What happened to government regulation in the aftermath of the oil shock of 1973?
In 1973, the Organization of Petroleum Exporting Countries (OPEC) had refused to export the petroleum supplies to the United States and its allies because of the conflict with Egypt. This step brings negative effects for the economy of the European Union and the oil stock of government regulations. Oil crisis has increased the economic complication and increase the rate of inflation. According to the policy makers, the o oil crisis brings the cost-push inflation in the economy, for example, the increase in wage rate of workers. The US government followed different desperate measure to overcome the negative effects of oil crisis.
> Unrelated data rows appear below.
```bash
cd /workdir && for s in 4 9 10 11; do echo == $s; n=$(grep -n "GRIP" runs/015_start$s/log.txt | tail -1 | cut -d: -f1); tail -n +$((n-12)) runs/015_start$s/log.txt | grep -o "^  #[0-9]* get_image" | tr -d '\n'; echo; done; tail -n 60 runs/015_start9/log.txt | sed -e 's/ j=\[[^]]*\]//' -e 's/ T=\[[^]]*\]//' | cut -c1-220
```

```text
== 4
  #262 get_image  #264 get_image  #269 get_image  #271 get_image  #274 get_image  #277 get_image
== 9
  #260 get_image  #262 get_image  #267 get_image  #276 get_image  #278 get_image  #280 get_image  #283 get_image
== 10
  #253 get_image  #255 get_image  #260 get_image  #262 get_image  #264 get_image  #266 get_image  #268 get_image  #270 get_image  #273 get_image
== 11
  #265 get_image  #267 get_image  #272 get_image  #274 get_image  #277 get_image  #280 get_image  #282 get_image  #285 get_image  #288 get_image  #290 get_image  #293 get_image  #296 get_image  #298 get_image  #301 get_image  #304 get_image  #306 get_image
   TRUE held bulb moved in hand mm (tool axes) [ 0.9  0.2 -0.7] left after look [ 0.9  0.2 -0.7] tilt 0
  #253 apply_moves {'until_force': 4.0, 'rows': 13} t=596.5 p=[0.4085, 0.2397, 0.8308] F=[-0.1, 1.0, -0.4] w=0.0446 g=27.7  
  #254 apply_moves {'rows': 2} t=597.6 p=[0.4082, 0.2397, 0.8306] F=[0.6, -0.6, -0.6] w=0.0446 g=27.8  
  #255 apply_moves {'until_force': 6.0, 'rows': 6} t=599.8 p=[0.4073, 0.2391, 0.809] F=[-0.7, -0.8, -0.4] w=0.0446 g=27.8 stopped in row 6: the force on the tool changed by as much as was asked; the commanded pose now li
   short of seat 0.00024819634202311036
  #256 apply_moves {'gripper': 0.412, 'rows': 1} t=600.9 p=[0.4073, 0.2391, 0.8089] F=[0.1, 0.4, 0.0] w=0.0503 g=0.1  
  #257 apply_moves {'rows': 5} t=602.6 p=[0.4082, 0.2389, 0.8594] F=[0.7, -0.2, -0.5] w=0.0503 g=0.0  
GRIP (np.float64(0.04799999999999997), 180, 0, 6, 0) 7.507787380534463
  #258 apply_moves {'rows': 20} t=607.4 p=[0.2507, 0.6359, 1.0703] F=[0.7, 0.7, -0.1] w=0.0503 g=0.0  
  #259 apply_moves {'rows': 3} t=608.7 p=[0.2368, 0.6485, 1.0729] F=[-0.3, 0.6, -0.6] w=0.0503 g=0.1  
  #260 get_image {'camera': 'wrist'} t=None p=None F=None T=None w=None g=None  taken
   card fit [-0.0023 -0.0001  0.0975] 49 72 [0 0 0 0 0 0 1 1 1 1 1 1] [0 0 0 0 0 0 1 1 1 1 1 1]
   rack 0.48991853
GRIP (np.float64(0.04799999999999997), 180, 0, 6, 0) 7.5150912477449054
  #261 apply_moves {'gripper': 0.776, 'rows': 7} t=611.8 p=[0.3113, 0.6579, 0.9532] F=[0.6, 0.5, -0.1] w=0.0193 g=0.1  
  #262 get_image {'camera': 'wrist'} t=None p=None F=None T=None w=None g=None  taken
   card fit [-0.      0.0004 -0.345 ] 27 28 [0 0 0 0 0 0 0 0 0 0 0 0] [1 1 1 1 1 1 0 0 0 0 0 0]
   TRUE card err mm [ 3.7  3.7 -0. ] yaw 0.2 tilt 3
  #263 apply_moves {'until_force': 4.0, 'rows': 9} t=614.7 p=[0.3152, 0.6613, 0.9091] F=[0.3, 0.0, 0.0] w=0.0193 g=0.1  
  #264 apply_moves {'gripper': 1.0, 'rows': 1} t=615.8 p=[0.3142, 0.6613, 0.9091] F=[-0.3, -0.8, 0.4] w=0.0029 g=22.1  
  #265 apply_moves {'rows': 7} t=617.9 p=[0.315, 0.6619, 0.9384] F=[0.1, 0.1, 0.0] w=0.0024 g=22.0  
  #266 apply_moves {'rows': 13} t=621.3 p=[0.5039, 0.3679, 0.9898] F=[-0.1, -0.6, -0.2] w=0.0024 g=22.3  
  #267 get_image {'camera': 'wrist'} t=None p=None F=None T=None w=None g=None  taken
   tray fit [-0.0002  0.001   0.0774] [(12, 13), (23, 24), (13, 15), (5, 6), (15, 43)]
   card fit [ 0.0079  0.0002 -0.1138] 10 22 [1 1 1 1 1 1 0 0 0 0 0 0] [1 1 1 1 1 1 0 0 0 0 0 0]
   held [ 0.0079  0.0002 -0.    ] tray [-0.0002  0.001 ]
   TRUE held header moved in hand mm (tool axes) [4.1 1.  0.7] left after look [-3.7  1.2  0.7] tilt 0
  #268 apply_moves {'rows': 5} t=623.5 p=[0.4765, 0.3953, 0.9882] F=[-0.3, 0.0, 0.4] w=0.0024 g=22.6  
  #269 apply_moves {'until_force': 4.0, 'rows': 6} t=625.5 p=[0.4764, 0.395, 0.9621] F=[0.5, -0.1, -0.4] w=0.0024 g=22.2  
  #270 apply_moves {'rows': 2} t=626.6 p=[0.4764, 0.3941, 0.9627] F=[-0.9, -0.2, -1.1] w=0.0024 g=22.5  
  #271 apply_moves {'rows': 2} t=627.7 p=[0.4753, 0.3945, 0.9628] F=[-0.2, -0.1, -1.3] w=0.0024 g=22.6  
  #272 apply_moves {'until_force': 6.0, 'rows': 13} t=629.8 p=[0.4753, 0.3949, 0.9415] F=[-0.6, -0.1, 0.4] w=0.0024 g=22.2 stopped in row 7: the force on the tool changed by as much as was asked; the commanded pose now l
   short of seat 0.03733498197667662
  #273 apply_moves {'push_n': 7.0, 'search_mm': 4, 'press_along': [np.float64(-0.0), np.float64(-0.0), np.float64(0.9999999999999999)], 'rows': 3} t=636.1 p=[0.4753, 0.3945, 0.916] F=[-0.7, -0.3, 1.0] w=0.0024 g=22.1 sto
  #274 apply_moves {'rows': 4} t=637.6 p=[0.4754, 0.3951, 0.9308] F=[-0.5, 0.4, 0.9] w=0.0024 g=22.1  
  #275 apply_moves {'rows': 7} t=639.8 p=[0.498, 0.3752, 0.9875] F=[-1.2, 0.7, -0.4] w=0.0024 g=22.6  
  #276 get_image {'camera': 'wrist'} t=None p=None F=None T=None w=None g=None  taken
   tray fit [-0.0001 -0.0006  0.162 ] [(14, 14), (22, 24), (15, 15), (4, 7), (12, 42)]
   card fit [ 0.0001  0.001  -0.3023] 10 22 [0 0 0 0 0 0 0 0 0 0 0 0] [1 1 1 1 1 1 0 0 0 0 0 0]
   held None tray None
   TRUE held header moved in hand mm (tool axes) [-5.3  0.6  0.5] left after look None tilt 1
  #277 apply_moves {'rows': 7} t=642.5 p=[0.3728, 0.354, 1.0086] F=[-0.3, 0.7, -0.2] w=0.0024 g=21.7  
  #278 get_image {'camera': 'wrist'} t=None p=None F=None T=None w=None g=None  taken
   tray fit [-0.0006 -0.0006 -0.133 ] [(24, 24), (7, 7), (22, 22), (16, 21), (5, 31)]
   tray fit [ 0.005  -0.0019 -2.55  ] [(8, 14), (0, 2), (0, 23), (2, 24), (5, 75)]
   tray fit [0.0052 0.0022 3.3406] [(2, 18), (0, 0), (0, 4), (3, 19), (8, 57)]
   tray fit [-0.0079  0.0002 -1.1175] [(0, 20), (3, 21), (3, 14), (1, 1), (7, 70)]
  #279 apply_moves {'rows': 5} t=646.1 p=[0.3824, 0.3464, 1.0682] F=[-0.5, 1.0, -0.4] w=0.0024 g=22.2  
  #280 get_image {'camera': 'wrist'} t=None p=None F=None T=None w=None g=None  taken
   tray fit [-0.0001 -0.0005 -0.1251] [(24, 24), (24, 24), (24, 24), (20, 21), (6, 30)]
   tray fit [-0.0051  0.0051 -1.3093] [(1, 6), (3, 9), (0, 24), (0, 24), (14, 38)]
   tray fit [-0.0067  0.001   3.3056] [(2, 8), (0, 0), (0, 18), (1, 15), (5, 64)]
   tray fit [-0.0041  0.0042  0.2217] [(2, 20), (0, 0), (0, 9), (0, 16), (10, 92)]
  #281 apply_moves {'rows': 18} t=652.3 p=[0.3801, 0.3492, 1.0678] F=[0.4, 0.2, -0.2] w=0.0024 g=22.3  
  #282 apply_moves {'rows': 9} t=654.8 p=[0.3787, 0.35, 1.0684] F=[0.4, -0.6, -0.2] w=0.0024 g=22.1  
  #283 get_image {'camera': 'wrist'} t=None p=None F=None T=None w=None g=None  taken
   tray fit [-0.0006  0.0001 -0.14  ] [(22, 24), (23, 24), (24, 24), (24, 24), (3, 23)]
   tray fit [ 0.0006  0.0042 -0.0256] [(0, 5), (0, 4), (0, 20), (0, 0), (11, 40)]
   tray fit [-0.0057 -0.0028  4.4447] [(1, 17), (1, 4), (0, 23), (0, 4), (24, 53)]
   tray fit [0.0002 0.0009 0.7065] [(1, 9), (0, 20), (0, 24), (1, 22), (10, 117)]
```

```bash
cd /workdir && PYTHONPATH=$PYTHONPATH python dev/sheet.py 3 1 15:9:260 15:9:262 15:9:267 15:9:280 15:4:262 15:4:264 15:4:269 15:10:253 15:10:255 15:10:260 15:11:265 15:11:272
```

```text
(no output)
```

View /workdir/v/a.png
The world oil shock of 1973 began in eastern on October 17, 1973, when Arab members of the Organization of Petroleum Exporting Countries (OPEC), in the midst of the Yom Kippur War, announced that they would no longer ship petroleum to nations that had supported Israel in its conflict with Egypt—that is, to the United States and its allies in Western Europe. Since by this oil stock the government previous regulation were badly affected, hence a government regulation Q “ had put a celling on the interest rates banks could pay on savings and checking accounts. That artificial limited the interest rates small depositors could get :if bank wanted to offer a high interest rate on its saving accounts, it wasn’t allowed to so. And also , oil crisis served to further complicate the macroeconomic environment, particularly in regard to inflation. The intellectual consensus among policymakers at the time was that cost-push inflation (the type of inflation arising from an increase in the prices of inputs to the economy, i.e., worker wages).